Job Description
JOB SUMMARY:
This entry to mid-level position focuses on coordinating and managing defined projects that support pharmaceutical product development, product transfers, product repackaging, internal/external new product commercialization, cost improvement, and compliance driven initiatives. The position requires working closely with the internal cross functional teams to manage product development and commercial launch activities. The essential duties and responsibilities listed below are representative of those required on the job. Reasonable accommodations may be made to enable qualified individuals with disabilities to perform the essential duties and responsibilities.
ESSENTIAL DUTIES AND RESPONSIBILITIES:
- Has overall responsibility for assigned projects to ensure they are planned and executed on time, budget, and within scope. Assigned projects are planned, managed, and executed generally over a 6-month to 1-year period.
- Proactively assesses project risks, escalates issues, develops mitigation plans, removes bottlenecks and leads regular team meetings working cross functionally with departments as needed in the organization to ensure completion of project deliverables.
- Uses project management tools and methodology to develop project plans, meeting minutes, etc. that are shared with clients, team members and management.
- Acts as a point of contact for reporting and updating of assigned projects. Tracks projects and provides timely/relevant project updates to project team, management team and stakeholders.
- Develops presentation materials and aids in leading teams through project reviews.

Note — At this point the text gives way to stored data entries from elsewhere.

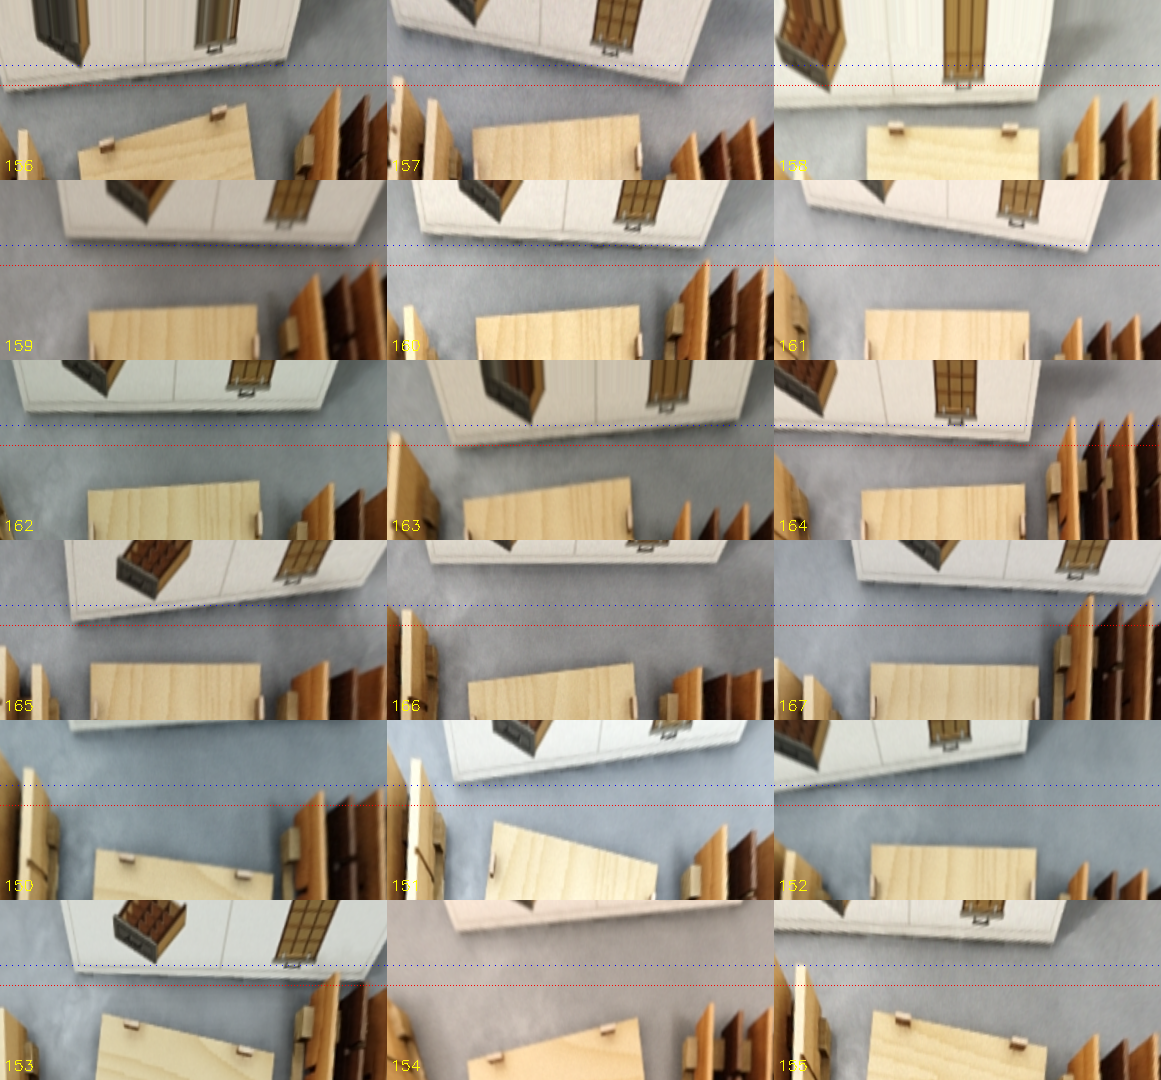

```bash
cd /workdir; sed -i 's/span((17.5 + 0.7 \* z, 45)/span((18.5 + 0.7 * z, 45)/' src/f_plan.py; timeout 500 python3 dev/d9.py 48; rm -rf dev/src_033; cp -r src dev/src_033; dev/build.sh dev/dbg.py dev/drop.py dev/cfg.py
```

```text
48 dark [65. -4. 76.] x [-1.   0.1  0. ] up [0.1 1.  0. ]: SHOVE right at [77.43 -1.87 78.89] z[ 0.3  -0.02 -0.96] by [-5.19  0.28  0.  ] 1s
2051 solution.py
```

- Develops, manages, and closes project change control documents on time.
- Responsible for communicating with upper management and other departments on a consistence basis regarding projects, status updates, issues, and recommendations.
- Performs other duties as assigned.
EDUCATION AND/OR EXPERIENCE:
- Bachelors’ degree in science or engineering is preferred.
- 1-3 years of experience in project management, preferably in the pharmaceutical or related industry.
- Understanding of GMP (Good Manufacturing Practices) requirements in the pharmaceutical industry.
- Strong organizational skills with the ability to manage multiple projects simultaneously.
- Proficiency in project management software and related tools.
- Previous experience with liquid products is a plus.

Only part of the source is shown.